Pauline Lisowski

A propos de l'expositon "... m'étant égaré en chemin"

2025

Artiste, paysagiste et vidéaste, Olivier Marty développe un processus de travail dans un aller-retour entre des territoires qu’il parcourt et son atelier. Durant ses déplacements, il prend des notes graphiques et enregistre des plans vidéos qu’il associe ensuite de retour chez lui. Sa recherche picturale tend à rendre visible l’impression d’une étendue, d’un espace où le regard peut circuler.

A l’espace d’art Camille Lambert, il réunit des séries d’œuvres présentant des rythmes entre une surface blanche et une diversité de signes colorés. Ses dessins de la série Pinède de Brusc présentent une diversité de hachures exprimant l’ombre et la lumière, la recherche d’un équilibre entre le plein et le vide. Ils traduisent une relation avec le vivant, les sensations d’être en contact avec le vent et l’influence de celui-ci sur le corps et sur les autres éléments du paysage. L’artiste considère le dessin comme une pratique de gammes, où à un moment donné le paysage se présente à lui comme le lieu décisif face auquel se poser et dessiner. Dans la série La Risle, dessins au crayon de couleurs sur papier, les couleurs traduisent la lumière et ponctuent la feuille, inspirant également un mouvement et un déplacement du regard.

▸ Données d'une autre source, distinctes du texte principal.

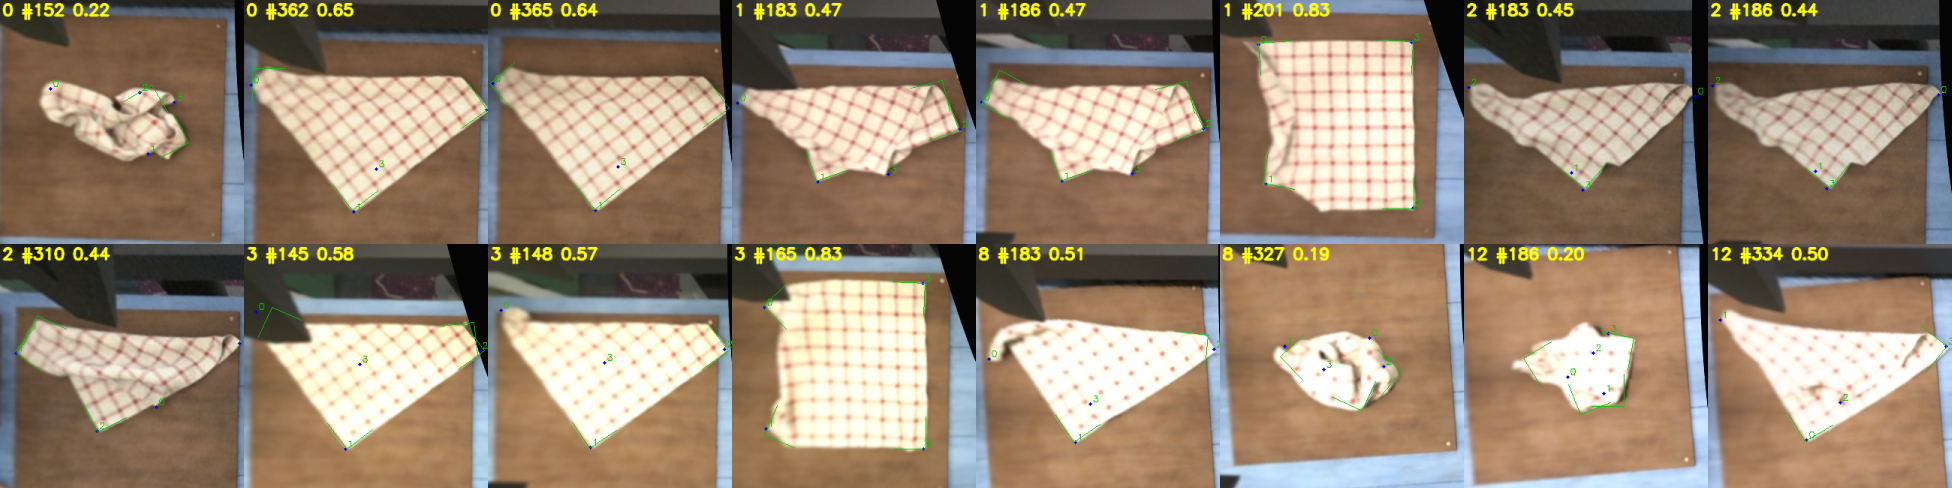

Présentés au sol, légèrement surélevés sur un socle bas, des dessins de la série A marée basse invitent à songer à un paysage de galets face auxquels nous pouvons ressentir une sensation de proximité avec les éléments dessinés. Sur un mur, en dialogue avec cette série, sa grande peinture est constituée d’une diversité de signes, tel un vocabulaire graphique semblable à une légende de carte : D’un côté, une recherche d’un vide et de l’autre une superposition de touches et de formes colorées, suggérant la laisse de mer. On imagine alors le processus lent de la marée.

Le parcours de l’exposition invite à une promenade à la rencontre d’éléments qui ont captivé le regard de l’artiste. Face à ses toiles, le regard circule en étant constamment attiré par les couleurs qui interagissent entre elles. Olivier Marty privilégie une recherche de spécialité. Il compose ses peintures par strates, les structure à la manière dont un paysagiste organise l’espace et fait avec l’existant, le transforme en associant plantations et circulations. Certaines résultent d’un processus lent de recouvrement, d’effacement et de surgissement de formes, tels des souvenirs qui remontent à la surface. Parfois, une couleur domine tout en laissant apparaitre les traces de gestes picturaux qu’elle recouvre. Des indices de paysages urbains se lisent également dans trois dessins au crayon graphite sur papier. Telles des prises de notes de ses observations, ces travaux sont à la limite de l’esquisse et de l’ébauche. A la fois équilibrés sur la page, très construits et spontanés, ils révèlent l’expérience d’une attention aux rivières Dordogne et Vézère dans le cadre d’une résidence.

Ses céramiques qu’il nomme Jardins ont la particularité d’être à l’échelle de la main, comme s’il était possible d’emporter un fragment de jardin avec soi : une manière de se souvenir d’un moment d’attention à un détail de végétation ou à des associations de plantes aux nuances colorées.

Il traduit son observation des pépinières dans des peintures et des monotypes où il suggère la régularité de plantations. L’artiste agence sa toile en plusieurs parties et travaille par couche de peintures, révélant ainsi le parcellaire et les limites de terrain.

La musique participe à l’expérience picturale de l’artiste. Deux vidéos sont présentées et invitent à prendre le temps de découvrir les paysages qu’il a parcouru. Dans celles-ci, la composition musicale s’ajoute aux plans filmés telle une interprétation de la traversée du paysage.

Ainsi, l’exposition invite à un cheminement du regard d’une densité de signes et de surfaces colorés à des espaces de respiration propices à la méditation et un voyage mental.